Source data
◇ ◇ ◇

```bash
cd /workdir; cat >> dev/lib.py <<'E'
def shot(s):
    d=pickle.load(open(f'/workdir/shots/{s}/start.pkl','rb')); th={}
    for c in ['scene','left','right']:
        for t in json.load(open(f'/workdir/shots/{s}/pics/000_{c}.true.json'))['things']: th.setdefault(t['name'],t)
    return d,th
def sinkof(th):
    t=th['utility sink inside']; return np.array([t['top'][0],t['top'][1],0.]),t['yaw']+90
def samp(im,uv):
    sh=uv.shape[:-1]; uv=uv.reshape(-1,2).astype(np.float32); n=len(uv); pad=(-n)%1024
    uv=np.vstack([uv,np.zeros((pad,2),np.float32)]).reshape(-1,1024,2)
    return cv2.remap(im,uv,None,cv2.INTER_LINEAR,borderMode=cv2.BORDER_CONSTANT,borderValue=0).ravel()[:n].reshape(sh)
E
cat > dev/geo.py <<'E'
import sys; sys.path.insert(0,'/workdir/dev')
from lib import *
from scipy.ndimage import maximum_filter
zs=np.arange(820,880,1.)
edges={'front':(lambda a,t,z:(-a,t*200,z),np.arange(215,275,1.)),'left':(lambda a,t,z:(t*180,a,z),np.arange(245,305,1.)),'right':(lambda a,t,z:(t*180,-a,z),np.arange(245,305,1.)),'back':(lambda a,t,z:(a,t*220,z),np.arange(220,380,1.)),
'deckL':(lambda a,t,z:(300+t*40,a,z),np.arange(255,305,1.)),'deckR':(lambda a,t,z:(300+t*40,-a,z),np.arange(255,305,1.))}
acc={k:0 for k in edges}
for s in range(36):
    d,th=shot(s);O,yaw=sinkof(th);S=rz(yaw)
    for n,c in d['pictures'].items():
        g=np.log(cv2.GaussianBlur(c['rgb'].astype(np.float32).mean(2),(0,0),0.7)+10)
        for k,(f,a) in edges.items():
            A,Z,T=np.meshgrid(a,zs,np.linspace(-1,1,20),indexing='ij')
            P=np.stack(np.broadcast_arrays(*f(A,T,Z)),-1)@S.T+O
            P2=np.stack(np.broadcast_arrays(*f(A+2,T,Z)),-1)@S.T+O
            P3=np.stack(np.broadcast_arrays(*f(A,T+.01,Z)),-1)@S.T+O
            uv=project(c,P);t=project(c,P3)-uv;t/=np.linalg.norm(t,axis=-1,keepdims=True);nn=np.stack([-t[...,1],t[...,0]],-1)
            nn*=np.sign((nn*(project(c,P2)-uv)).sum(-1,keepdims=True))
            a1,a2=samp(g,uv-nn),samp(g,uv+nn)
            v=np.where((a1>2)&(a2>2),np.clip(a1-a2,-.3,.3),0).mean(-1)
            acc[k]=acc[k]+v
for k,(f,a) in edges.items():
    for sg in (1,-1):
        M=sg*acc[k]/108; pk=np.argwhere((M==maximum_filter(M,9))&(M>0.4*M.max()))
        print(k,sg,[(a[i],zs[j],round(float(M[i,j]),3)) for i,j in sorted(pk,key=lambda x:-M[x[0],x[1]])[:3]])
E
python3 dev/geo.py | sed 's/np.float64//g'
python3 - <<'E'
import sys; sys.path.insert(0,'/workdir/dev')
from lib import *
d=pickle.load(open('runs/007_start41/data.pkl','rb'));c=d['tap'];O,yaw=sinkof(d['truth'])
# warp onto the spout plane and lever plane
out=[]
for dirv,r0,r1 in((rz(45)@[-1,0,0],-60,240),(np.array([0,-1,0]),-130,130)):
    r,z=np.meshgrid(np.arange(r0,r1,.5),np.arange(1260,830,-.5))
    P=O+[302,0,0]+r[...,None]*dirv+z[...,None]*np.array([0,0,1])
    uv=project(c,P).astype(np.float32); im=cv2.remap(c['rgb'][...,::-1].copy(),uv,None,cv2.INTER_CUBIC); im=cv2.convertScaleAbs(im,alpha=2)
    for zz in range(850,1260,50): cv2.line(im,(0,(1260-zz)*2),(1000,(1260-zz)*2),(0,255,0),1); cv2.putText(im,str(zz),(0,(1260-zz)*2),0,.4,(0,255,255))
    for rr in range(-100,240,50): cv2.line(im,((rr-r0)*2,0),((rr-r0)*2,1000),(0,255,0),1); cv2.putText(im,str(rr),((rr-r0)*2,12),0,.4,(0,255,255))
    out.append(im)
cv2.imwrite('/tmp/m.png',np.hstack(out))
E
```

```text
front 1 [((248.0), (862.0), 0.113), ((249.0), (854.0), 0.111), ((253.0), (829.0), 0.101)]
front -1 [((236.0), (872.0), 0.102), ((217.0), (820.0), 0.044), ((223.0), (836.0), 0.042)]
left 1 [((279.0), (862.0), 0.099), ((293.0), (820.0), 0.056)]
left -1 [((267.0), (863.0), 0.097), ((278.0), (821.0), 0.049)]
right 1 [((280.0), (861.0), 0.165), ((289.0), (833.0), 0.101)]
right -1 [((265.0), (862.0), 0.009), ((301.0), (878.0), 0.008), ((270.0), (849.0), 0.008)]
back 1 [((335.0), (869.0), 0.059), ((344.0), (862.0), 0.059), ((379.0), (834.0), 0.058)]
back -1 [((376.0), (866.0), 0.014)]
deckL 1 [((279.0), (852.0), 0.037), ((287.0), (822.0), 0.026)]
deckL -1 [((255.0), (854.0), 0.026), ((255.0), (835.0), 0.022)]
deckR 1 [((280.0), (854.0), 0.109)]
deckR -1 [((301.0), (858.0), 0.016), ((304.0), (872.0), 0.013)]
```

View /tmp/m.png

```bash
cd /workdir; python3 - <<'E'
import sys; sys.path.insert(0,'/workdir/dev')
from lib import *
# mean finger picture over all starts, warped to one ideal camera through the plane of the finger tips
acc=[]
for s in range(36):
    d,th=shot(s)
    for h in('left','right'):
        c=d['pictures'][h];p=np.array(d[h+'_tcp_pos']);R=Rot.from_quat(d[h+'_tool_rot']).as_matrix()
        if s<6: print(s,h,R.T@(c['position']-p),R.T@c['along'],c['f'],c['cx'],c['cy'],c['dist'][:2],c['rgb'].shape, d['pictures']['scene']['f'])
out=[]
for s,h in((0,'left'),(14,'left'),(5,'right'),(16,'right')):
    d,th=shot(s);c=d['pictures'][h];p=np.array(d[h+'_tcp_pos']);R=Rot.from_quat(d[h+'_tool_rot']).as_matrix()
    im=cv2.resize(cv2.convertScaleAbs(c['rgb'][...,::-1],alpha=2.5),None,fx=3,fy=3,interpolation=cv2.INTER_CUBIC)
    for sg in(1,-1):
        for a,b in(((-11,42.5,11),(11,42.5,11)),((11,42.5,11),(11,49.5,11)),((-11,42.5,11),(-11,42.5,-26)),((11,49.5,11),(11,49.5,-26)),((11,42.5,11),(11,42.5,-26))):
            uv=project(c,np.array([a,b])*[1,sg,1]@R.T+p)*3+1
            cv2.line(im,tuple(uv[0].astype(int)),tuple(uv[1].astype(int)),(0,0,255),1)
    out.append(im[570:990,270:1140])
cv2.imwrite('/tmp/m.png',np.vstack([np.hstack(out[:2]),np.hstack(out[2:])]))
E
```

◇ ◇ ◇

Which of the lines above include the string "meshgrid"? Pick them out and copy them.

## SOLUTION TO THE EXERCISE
            A,Z,T=np.meshgrid(a,zs,np.linspace(-1,1,20),indexing='ij')
    r,z=np.meshgrid(np.arange(r0,r1,.5),np.arange(1260,830,-.5))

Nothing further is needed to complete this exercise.